La línea defensiva estaba cayendo en un círculo más pequeño alrededor de los carruajes principales, donde Dominic y el Pistolero disparaban mientras sus números disminuían.

El enemigo estaba bien dentro del alcance de los arqueros y tiradores en la muralla de la Aldea de Aramos, pero con sus números, no importaba.

Estaban atravesando a los defensores tan rápido que ninguna cantidad de apoyo de arquería cambiaría el resultado.

El pistolero dejó caer sus pistolas en un cubo y agarró otro par, unas que no estaban sobrecalentadas por el rápido disparo.

Dominic disparaba [Explosiones Arcanas] tan rápido como balas de pistola, pero podía sentirse mareado por el esfuerzo.

Bueno, de todos modos estaba sentado.

No había ningún lugar donde colapsar excepto el techo de su forja.

Al menos estaba caliente.

La lucha llegó a un punto muerto mientras los fusileros ahora podían cubrir un área más pequeña, así que Dominic se tomó un respiro rápido y comenzó a lanzar bolsas frescas de munición a la Guardia Real mientras se detenían para recargar.

Ya debían estar quedándose sin munición, pero se estaban volviendo increíblemente competentes con las palancas de carga, e incluso habían aprendido a operarlas con una sola mano con el rifle apoyado en sus piernas mientras recargaban las balas de plomo.

Entonces, Dominic vio humanos a caballo corriendo hacia ellos a toda velocidad desde el lado opuesto a la ciudad.

¿Podrían ser salvados?

Si este era otro de los equipos de investigación Real, solo necesitarían aguantar unos minutos más.

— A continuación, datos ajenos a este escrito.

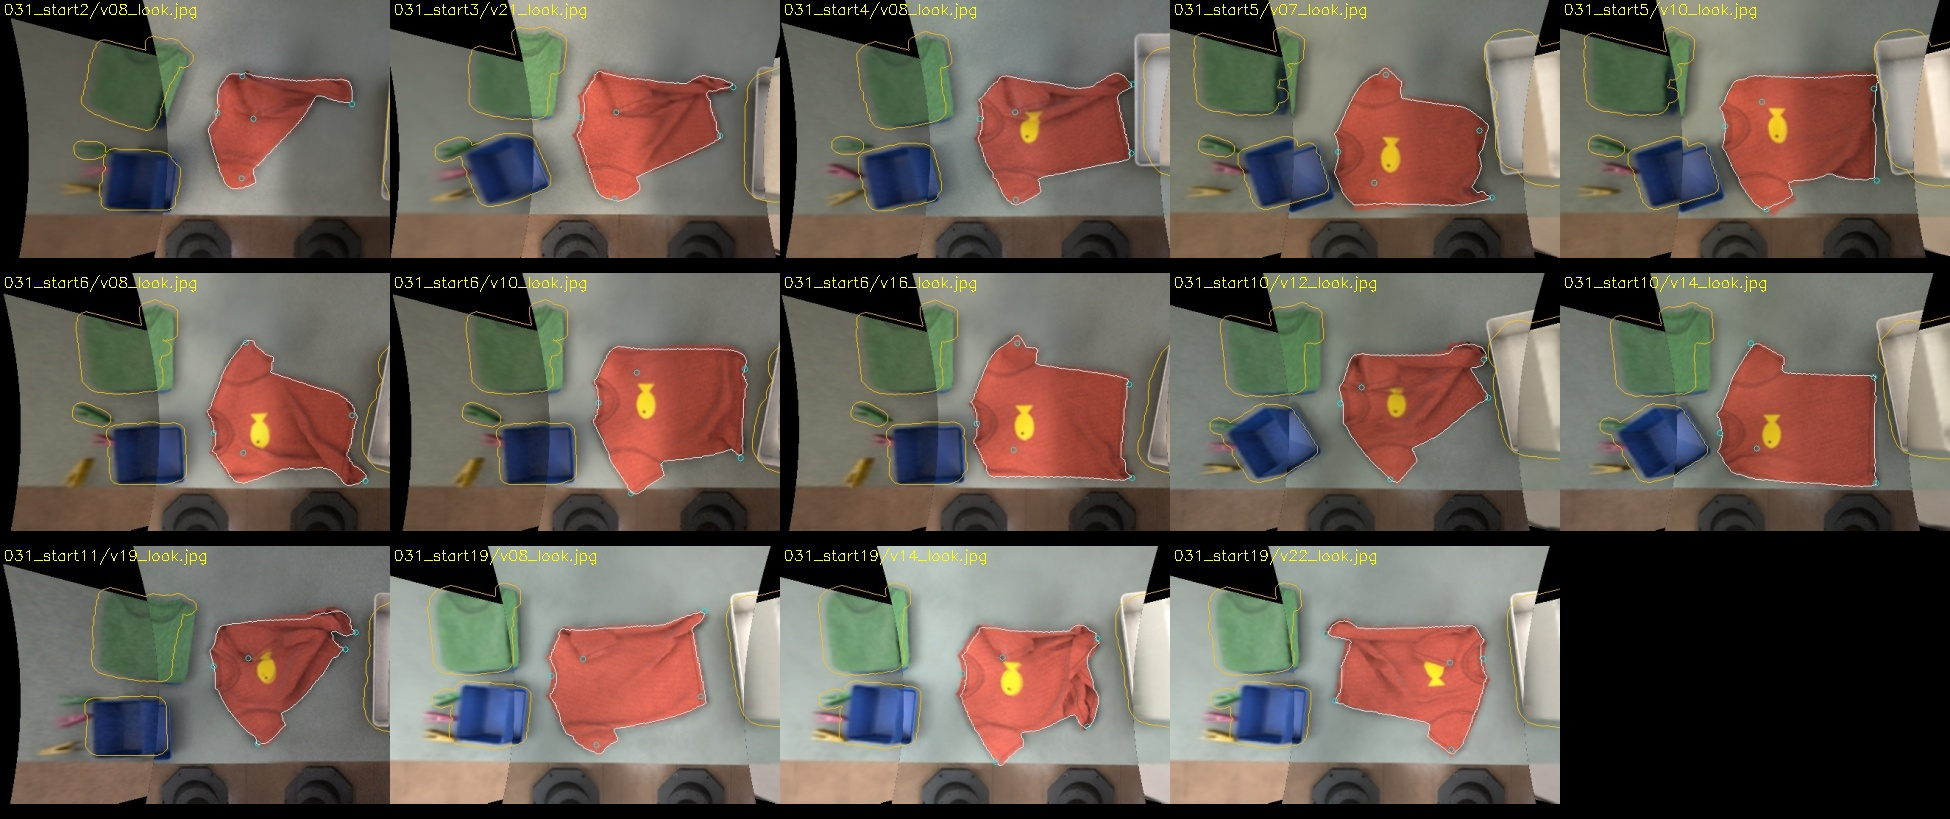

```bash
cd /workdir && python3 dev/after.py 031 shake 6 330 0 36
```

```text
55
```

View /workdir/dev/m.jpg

El sonido de los cascos trajo renovada esperanza a los defensores, y después de meterse en la boca una bola de mezcla de frutos secos masticable, Dominic se reincorporó a la batalla.

Solo unos minutos más para la salvación.

La caballería estaba cerca ahora, lo suficientemente cerca como para que Dominic pudiera ver un rostro muy familiar, cruelmente marcado.

Un rostro que reconocería en cualquier parte.

Después de todo, tenía diez años cuando le hizo esas cicatrices en la cara al hombre con sus propias garras después de que ese monstruo hubiera quemado su aldea hasta los cimientos.